SH: Evolvemint’s innovative business model merges fashion with sustainable economic development approaches without compromising quality and classic style. Scarves, and accessories are crafted from silk that is ethically sourced from suppliers in Bangladesh, as well as recycled saris. (We are also currently working on a clothing collection using these fabrics). To promote our mission, I am involved with all the fundamental actions needed to make Evolvemint a success. Operationally, I work on product and market development. Technically, I work to make sure all parts of the supply chain from producers to consumers recognize that gender issues exist, and can be improved throughout each part of the process.

BFP: What is the best part about your job?

SH: I have the biggest smile on my face when I talk to people about how Evolvemint empowers women and inspires fresh change. I believe the sky is the limit, and anything is possible. So the best part of my job is that I am able harness my creativity into solutions that positively impact the lives of women in a sustainable manner.

Here’s an example of how I have been closing the information gap between supplier and consumer. In Bangladesh I work together with partners to inform them about what colors are in style each season so they are able to understand consumer demand along with quality assurance expectations. I work with them to build and improve upon their business capacities. In the United States, I inform my clients about the origination of Evolvemint’s products and the impact they bring to society by purchasing from our collection.

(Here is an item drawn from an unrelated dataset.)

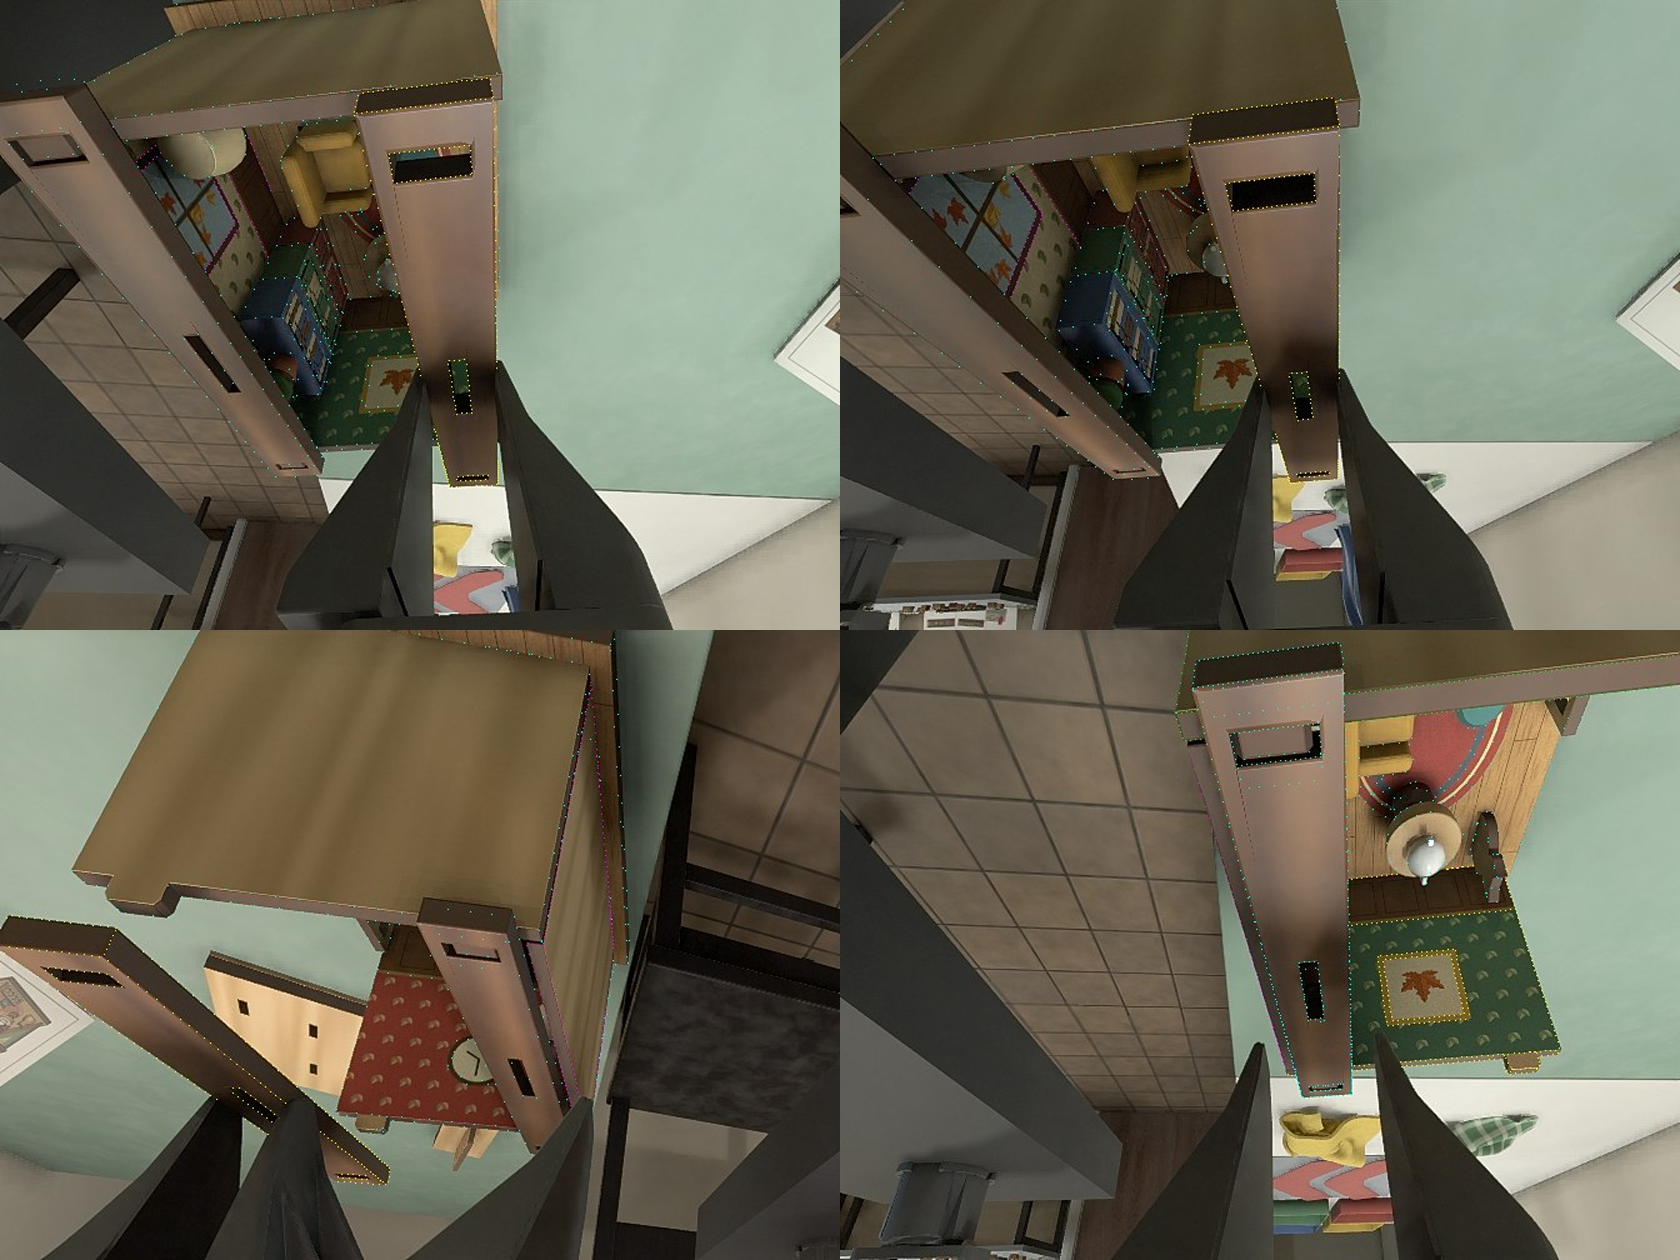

BFP: What have been your greatest challenges?

SH: Strong partnerships have been the key to realizing my goal of starting a business that supports and promotes truly sustainable economic development practices. Building those relationships abroad was extremely challenging. As Evolvemint came into being, I worked diligently to navigate through roadblocks related to perceptions, stigmas, and cultural differences, before I found the people who would share my vision.

When I visited potential vendors and partners in target countries, I was seldom welcomed to share my ideas about collaborating because I happened to be female. Not only was I looked down upon, but was often criticized for trying to “change a norm”. I was quite honestly shocked at the reactions I received from people with whom I thought I shared a common bond, a common history. I did not anticipate these barriers, and I became emotional at times because I was being so transparent and honest about how I saw these partnerships benefitting all parties in the long run.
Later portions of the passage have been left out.